Recordar lo poco que sabía de la historia de mi madre, y viendo esa historia con otros ojos, que se parecían mucho a los ojos con los que ella vio su propia historia, me ayudó inmensamente a empezar a dejar de odiarla y volver a quererla. A ella la habían violado dos tíos suyos cuando era una adolescente. Dos tíos con los que ella vivía y que se suponía que se habían comprometido a ser la figura adulta nutridora y protectora que ella necesitaba desde que se quedó huérfana a los 14 años durante la guerra civil. Pero eso todavía no me llevó al punto al que de verdad necesitaba llegar, a la toma de consciencia más profunda que lo vivido guardaba para mí.

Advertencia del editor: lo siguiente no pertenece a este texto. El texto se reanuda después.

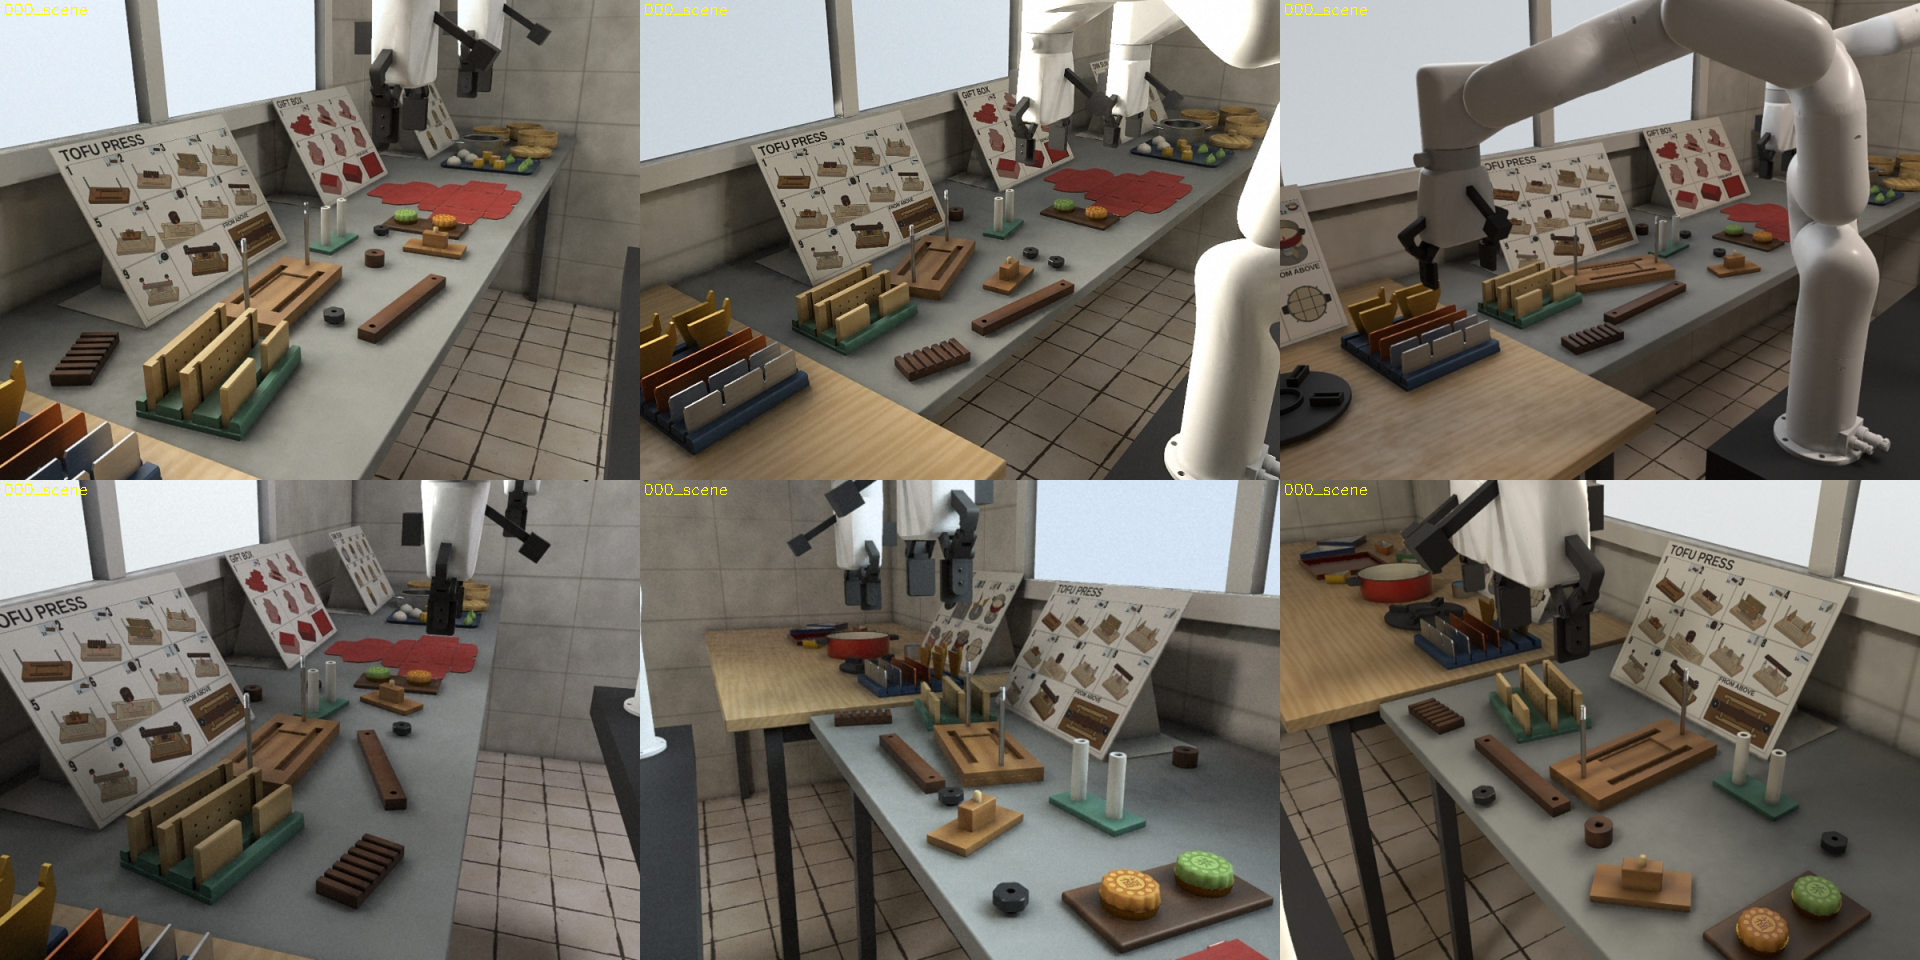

Eso llegó cuando empecé a tomar consciencia del plan álmico, del hecho de que el alma escoge el momento, el lugar, la sociedad, la familia, el cuerpo en que uno nace. Escoge también los puntos clave de la trayectoria vital por los que espera que el personaje en el que encarne pase. Cuando uno se hace consciente de esto, resulta mucho más fácil pasar de preguntarse "¿por qué me ha pasado esto a mí?" a preguntarse "¿para qué he vivido lo que mi alma ha decidido que viva estando aquí?". La voz que se hace la primera pregunta es la de la víctima que se ve como alguien impotente, atrapado en su pasado o, mejor dicho, en la propia visión de la propia historia. La voz que se hace la segunda pregunta es la del observador interno que, desapegado del personaje encarnado, intenta ayudarle a comprender y trascender el dolor por lo vivido. La respuesta a esa segunda pregunta es diferente para cada cual y puede ser muy simple o más compleja, puede tener una capa o muchas, como es mi caso. Pero en ella está el núcleo del sentido de lo vivido y de lo que queda aún por vivir.
Desde la respuesta, o las respuestas, a esa pregunta, uno puede observar lo vivido desde el otro lado del puente del dolor y, entre otras cosas, contribuir a aliviar el dolor de otros y contribuir también, a veces como una especie de faro silencioso y casi invisible, a que se reencuentren con la energía que necesitan para recorrer su propio camino y cruzar su propio puente.
Y ahí estoy, con el corazón abierto y la mano tendida a quienes están haciendo su camino.